Slow Penetration of Thyrotropin‐Releasing Hormone Across the Blood‐Brain Barrier of an In Situ Perfused Guinea Pig Brain

Abstract

Transport of ³H-labelled thyrotropin-releasing hormone (TRH) across the blood-brain barrier was studied in the ipsilateral perfused in situ guinea pig forebrain. The unidirectional transfer constant (K_in) calculated from the multiple time brain uptake analysis ranged from 1.14 × 10-⁻³ to 1.22 × 10-⁻³ ml min⁻¹ g⁻¹, in the parietal cortex, caudate nucleus, and hippocampus.

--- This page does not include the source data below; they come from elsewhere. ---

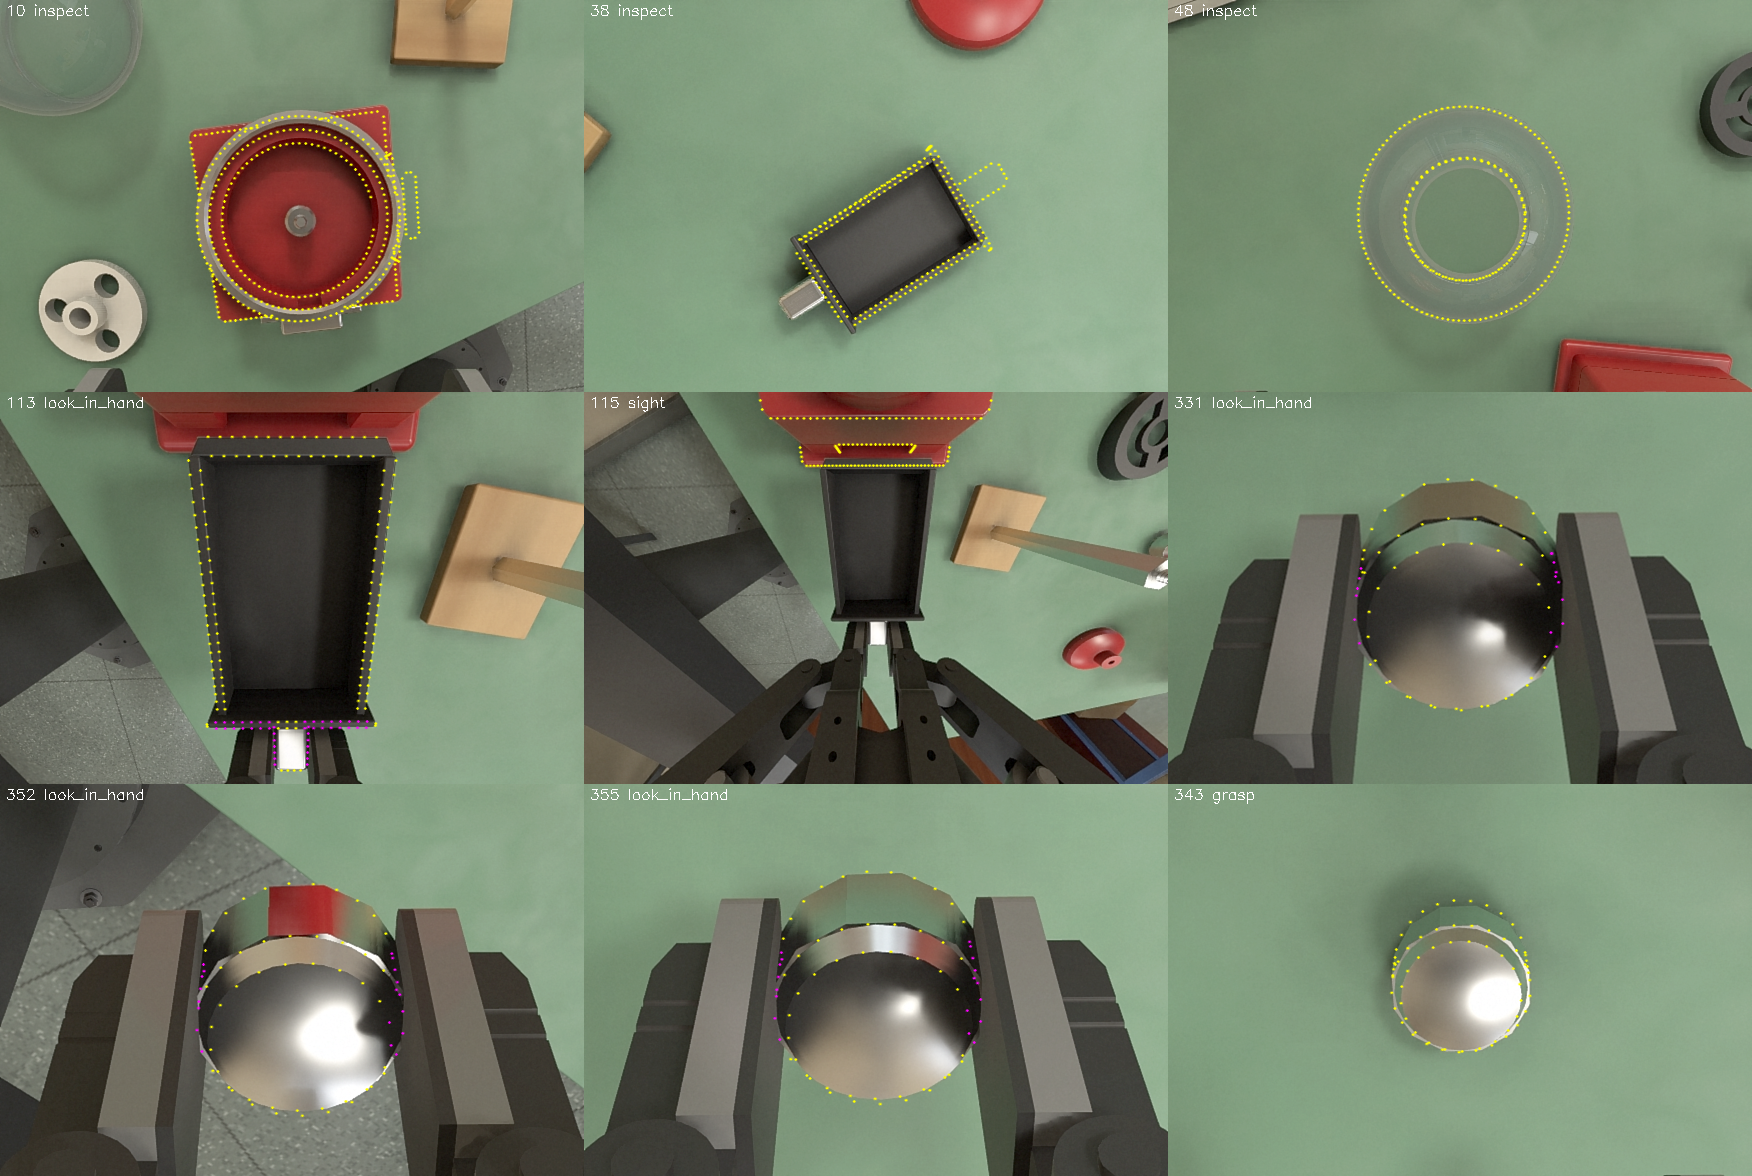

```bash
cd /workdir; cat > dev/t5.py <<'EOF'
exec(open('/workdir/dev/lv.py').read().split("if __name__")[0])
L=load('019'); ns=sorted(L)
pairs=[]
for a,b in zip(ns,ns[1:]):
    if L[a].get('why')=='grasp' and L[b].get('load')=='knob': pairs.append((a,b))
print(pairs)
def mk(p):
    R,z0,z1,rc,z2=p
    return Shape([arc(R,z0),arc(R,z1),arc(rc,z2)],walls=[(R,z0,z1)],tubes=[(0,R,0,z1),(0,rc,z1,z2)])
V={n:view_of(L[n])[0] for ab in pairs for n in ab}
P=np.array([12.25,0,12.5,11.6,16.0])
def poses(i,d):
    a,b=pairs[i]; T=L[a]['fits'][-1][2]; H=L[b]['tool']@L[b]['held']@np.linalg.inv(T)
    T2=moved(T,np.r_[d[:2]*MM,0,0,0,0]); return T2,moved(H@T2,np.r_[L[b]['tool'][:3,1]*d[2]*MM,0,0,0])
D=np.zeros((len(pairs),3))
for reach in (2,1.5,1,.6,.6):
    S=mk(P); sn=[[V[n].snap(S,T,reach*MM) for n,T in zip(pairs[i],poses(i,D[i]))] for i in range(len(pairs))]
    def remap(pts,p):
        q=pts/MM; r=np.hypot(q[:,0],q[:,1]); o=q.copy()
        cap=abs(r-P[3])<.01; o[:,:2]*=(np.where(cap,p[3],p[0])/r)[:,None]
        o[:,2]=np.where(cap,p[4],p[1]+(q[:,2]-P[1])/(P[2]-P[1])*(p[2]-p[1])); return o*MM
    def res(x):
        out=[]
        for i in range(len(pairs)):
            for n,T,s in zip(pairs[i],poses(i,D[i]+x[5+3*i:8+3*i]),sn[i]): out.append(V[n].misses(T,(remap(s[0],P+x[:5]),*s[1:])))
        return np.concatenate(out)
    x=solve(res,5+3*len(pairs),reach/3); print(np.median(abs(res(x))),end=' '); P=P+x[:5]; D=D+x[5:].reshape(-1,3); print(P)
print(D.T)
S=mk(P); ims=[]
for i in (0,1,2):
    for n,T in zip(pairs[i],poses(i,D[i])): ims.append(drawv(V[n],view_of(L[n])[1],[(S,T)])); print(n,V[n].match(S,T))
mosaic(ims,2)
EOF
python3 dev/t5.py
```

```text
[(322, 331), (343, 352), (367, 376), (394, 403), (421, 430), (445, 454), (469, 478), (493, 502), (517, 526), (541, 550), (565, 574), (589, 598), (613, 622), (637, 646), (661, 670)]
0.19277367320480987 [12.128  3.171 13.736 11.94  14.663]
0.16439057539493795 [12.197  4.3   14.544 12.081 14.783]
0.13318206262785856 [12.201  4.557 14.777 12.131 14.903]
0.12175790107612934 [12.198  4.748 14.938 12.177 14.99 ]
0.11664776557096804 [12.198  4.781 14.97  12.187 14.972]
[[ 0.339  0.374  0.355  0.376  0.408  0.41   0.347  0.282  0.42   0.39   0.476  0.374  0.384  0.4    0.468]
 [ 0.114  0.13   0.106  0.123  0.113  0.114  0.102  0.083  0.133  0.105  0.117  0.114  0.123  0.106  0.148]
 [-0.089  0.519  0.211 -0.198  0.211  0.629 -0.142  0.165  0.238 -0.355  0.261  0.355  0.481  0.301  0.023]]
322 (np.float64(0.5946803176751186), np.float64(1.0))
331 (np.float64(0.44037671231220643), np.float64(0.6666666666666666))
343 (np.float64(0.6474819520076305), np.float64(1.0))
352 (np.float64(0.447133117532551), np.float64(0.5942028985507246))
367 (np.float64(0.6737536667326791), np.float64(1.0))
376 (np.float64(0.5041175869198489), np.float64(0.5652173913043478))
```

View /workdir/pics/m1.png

Regional K_in values for [³H]TRH were significantly reduced by 43–48% in the presence of an aminopeptidase and amidase inhibitor, 2 mM bacitracin, suggesting an enzymatic degradation of tripeptide during interaction with the blood-brain barrier. In the presence of unlabelled 1 mM TRH and 2 mM bacitracin together, a reduction of [³H]TRH regional K_in values similar to that obtained with 2 mM bacitracin alone was obtained. l-Prolinamide, the N-terminal residue of tripeptide, at a 10 mM level had no effect on the kinetics of entry of [³H]TRH into the brain. The data indicate an absence of a specific saturable transport mechanism for TRH presented to the luminal side of the blood-brain barrier. It is concluded that intact TRH molecule may slowly penetrate the blood-brain barrier, the rate of transfer being some three times higher than that of d-mannitol.